BBSNews.id – Langkat -Ketua DPRD Kabupaten Langkat Sribana Perangin Angin menjadi narasumber Workshop Keamanan dan Keselamatan di Destinasi Wisata yang digelar Dinas Kebudayaan dan Pariwisata (Disbudpar) Kabupaten Langkat. Kegiatan berlangsung di kawasan wisata Pamah View, Desa Telagah, Kecamatan Sei Bingai, Jumat (19 /6/2026).
Workshop ini diikuti sekitar 50 peserta dari 14 pengelola objek wisata di Sei Bingai. Tujuannya meningkatkan pemahaman pelaku usaha wisata, pengelola destinasi, pemandu wisata, dan pemangku kepentingan tentang standar keamanan serta keselamatan dalam pengelolaan wisata.
Dalam paparannya, Sribana menegaskan keamanan dan keselamatan adalah faktor utama membangun kepercayaan wisatawan. Destinasi yang aman dan nyaman dinilai punya daya saing lebih tinggi serta berpotensi meningkatkan kunjungan.
“Faktor keamanan dan keselamatan menjadi salah satu kunci meningkatkan kualitas destinasi wisata. Ketika wisatawan merasa aman, mereka lebih percaya untuk berkunjung dan kembali lagi. Ini berdampak positif pada pertumbuhan pariwisata dan peningkatan Pendapatan Asli Daerah,” ujar Sribana.
Politisi Golkar itu juga menekankan keamanan bukan hanya tanggung jawab pemerintah. Dibutuhkan komitmen bersama pemerintah, pelaku usaha, dan masyarakat.
“Dengan sinergi yang baik, saya optimis destinasi wisata di Langkat semakin berkembang dan memberi manfaat ekonomi lebih besar bagi masyarakat,” katanya.
Sribana menambahkan DPRD Langkat berkomitmen mendukung pengembangan pariwisata lewat fungsi legislasi, penganggaran, dan pengawasan agar pembangunan berjalan berkelanjutan.

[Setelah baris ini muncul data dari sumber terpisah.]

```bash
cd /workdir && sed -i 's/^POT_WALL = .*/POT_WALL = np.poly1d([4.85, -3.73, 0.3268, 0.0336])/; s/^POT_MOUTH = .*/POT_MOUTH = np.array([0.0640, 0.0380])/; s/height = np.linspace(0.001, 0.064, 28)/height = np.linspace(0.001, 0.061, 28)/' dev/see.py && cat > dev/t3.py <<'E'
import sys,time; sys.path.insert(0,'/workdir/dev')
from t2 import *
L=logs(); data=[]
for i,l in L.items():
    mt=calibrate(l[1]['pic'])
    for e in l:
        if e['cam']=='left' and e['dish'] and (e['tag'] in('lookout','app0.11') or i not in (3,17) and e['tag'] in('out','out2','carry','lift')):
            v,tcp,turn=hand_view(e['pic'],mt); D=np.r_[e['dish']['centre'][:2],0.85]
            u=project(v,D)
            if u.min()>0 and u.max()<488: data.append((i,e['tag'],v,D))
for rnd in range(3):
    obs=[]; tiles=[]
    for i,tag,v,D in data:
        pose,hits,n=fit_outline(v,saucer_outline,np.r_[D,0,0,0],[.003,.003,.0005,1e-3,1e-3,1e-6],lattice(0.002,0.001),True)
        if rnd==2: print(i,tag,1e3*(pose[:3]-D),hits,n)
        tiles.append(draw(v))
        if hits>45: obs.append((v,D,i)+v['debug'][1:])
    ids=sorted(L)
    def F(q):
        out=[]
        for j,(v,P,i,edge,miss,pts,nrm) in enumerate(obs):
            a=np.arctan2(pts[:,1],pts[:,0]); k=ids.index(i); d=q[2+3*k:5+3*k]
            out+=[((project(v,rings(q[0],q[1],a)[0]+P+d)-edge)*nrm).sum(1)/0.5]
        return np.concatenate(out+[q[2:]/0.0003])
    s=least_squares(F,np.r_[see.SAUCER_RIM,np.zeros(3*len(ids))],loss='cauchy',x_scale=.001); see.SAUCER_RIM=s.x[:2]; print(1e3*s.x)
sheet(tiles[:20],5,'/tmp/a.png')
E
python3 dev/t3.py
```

Sementara itu, Kepala Disbudpar Langkat Nur Elly Heriani Rambe menyebut pihaknya terus berupaya meningkatkan kontribusi pariwisata terhadap PAD. Menurutnya, itu harus diiringi fasilitas memadai di setiap destinasi.
“Pengembangan destinasi harus diiringi peningkatan infrastruktur dan pelayanan. Akses jalan harus memadai, pemandu wisata bersertifikat kompetensi, serta tersedia sarana keselamatan dan fasilitas pendukung lain,” jelasnya.
Workshop turut menghadirkan narasumber dari BPBD Kabupaten Langkat dan Basarnas Provinsi Sumatera Utara yang membahas mitigasi risiko dan kesiapsiagaan darurat di destinasi wisata.(BB-2).